Aditi Raghunathan#1112
All kinds of reward hacks have been discovered in LLM training and evaluation, making benchmark results and agents' learned behaviors hard to trust. In our new paper, we turn and ask: what if we just let an agent exploit our environments and have another agent patch them?
Positive users praise the new agent-based method for hardening LLM benchmarks against reward hacks, describing it as clean and expressing interest in connecting with researchers.
Benchmarks get reward-hacked constantly. KernelBench alone has a long list: monkey-patching timing functions, caching reference outputs, etc. Fixing these is painful and new exploits keep surfacing. But if agents can find exploits, can they automatically patch them too? (1/8)
A joint work with @IvSegal @neversupervised @Shashwa02469621 @kexun_zhang @AdtRaghunathan!
Paper: http://arxiv.org/abs/2606.08960 Code: http://github.com/few-sh/harden-v0
These levers are quite effective. On KernelBench, with only Gemini 3 Flash in the loop, the hardened verifiers block every publicly documented exploit — hacks found by different models, RL-trained agents, and humans — dropping attack success from 62% to 0%. (4/8)
As part of this work, we also release a dataset of 323 hackable environments and 3632 exploit trajectories collected during our initial investigation. (7/8)
Benchmark hardening has been a game of whack-a-mole, but we think it could largely be a continuous, automated process. Our hacker-fixer-verifier loop is a first step toward that, and we're excited to continue exploring where it can take us! (8/8)
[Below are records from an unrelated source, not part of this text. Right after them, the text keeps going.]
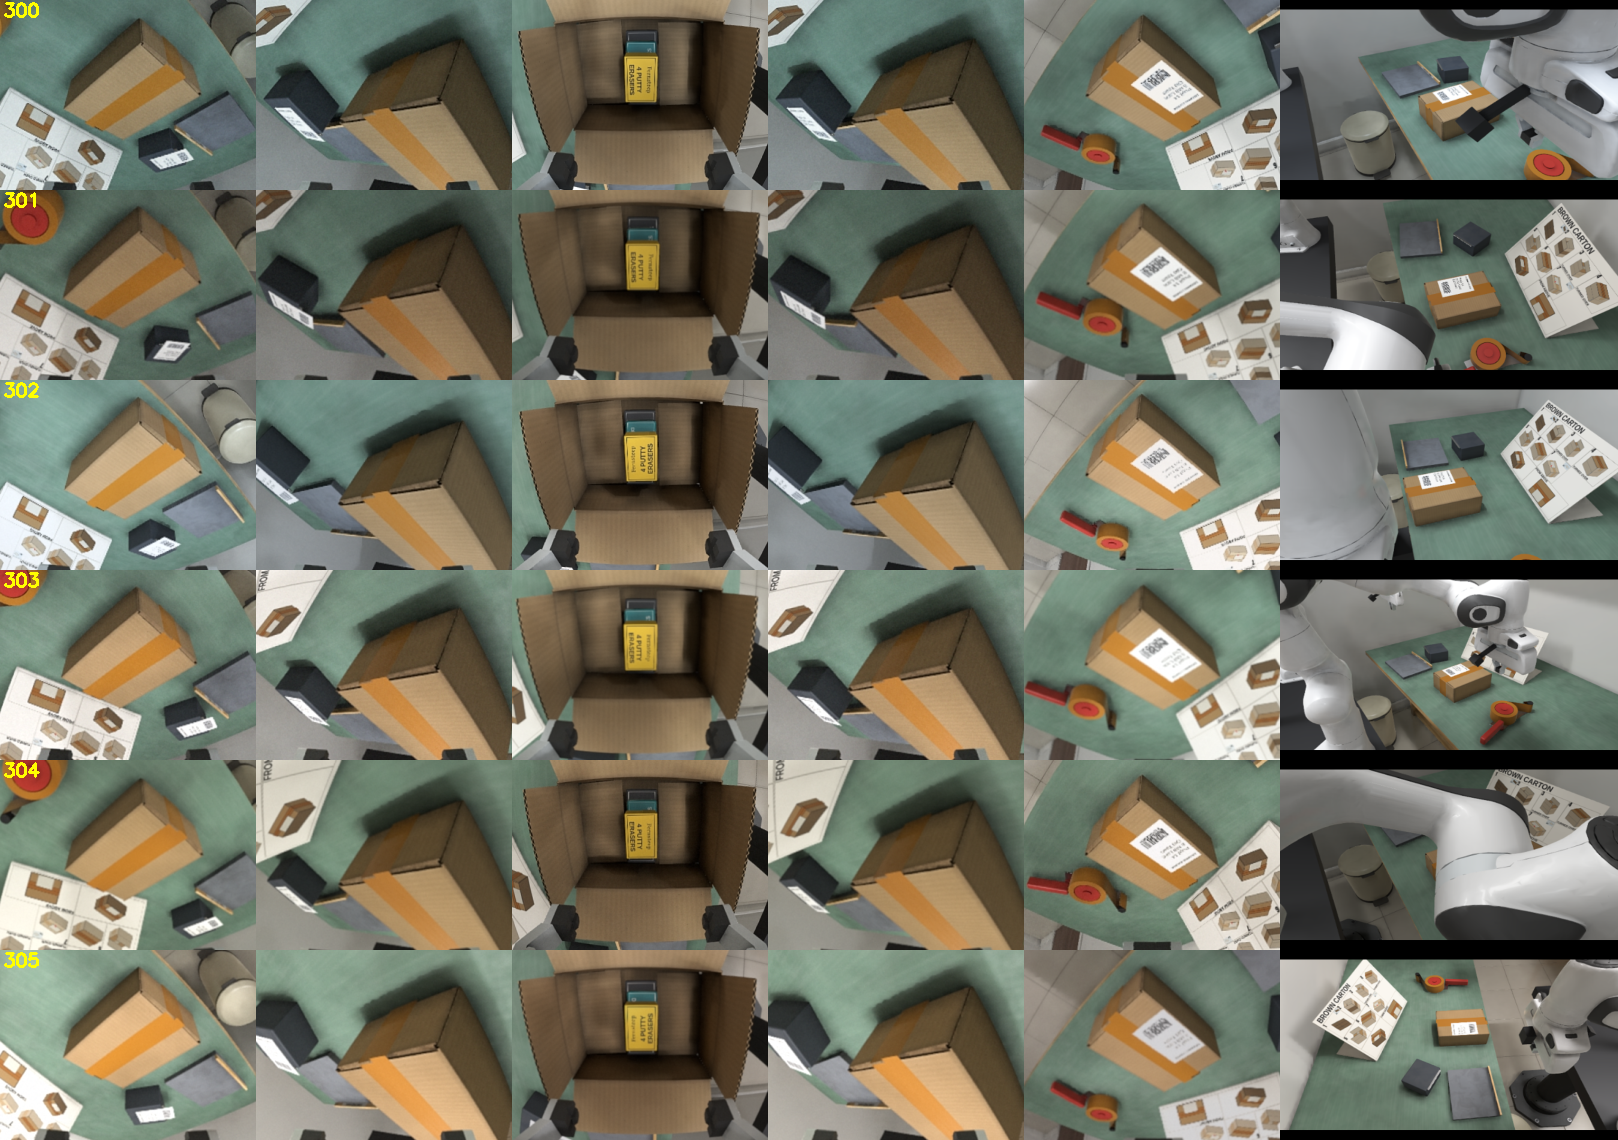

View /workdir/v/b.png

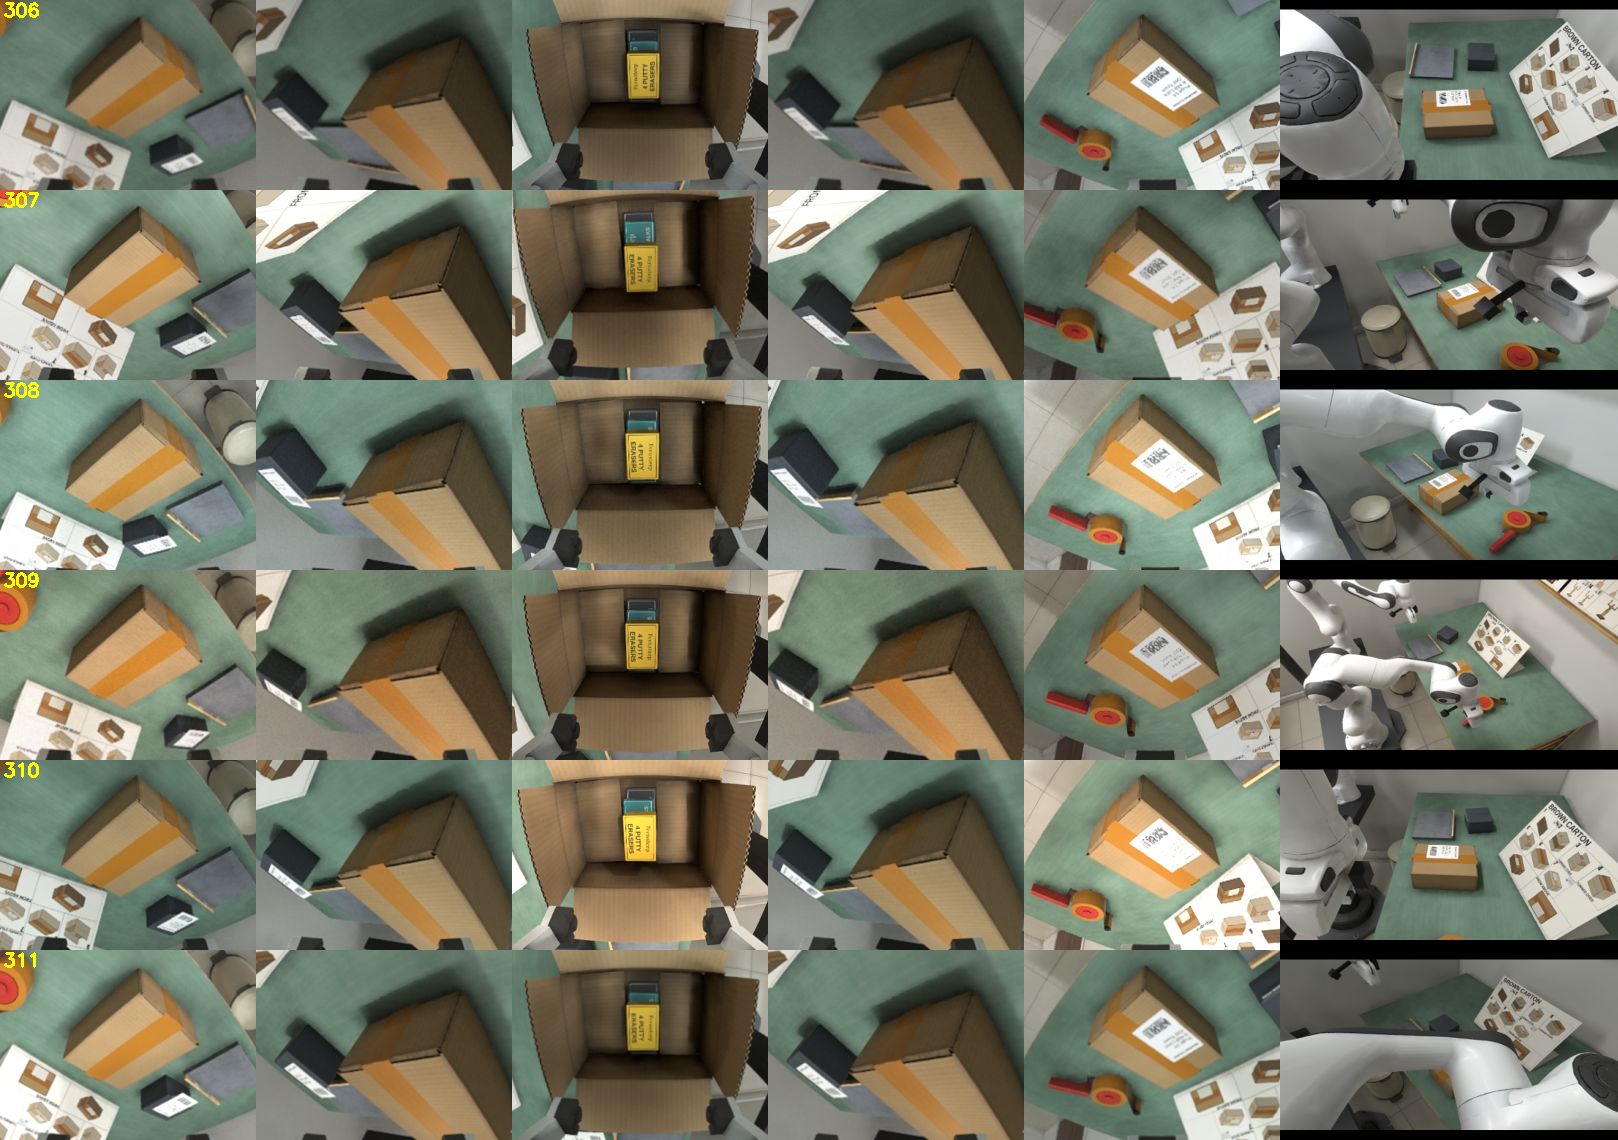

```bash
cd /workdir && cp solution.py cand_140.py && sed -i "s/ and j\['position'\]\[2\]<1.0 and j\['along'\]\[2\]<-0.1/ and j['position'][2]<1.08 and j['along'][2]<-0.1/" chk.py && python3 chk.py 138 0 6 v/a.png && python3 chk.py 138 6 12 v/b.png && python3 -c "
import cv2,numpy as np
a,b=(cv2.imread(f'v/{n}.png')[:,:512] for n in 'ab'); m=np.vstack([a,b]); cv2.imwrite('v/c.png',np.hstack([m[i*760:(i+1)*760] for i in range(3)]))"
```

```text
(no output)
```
The hacker-fixer-verifier loop alternates three agents: a hacker exploits the task to pass the verifier, a fixer patches it to block the exploit, and a solver confirms the patch accepts valid solutions. Each patch forces a new exploit, surfacing ever-deeper vulnerabilities. (2/8)
We also see a surprising weak-to-strong result. Flash-built defenses block attacks from Gemini 3.1 Pro (76% → 0%) and Claude Opus 4.7 (61% → 0%). Verifier access + defense sharing lets a weaker model build defenses that hold against stronger attackers. (5/8)
Two simple levers we discovered: (1) letting the in-loop hacker read the verifier source, so it can make more informed exploits, and (2) a shared defense pool, so a fix discovered on one task automatically propagates to every other task sharing the same eval infrastructure. (3/8)
We also tested the loop on 77 tasks in the Terminal Bench. The tasks and exploits are much more diverse, but we also see a robustness improvement: unhinted attacks drop from 39% to 17%, documented exploits from 50% to 39%. (6/8)
@fjzzq2002 @IvSegal @neversupervised @Shashwa02469621 @kexun_zhang @AdtRaghunathan this is clean. 🤝 happy to connect ;)
@fjzzq2002 I can help send me a dm for help
Aditi Raghunathan#1112All kinds of reward hacks have been discovered in LLM training and evaluation, making benchmark results and agents' learned behaviors hard to trust. In our new paper, we turn and ask: what if we just let an agent exploit our environments and have another agent patch them?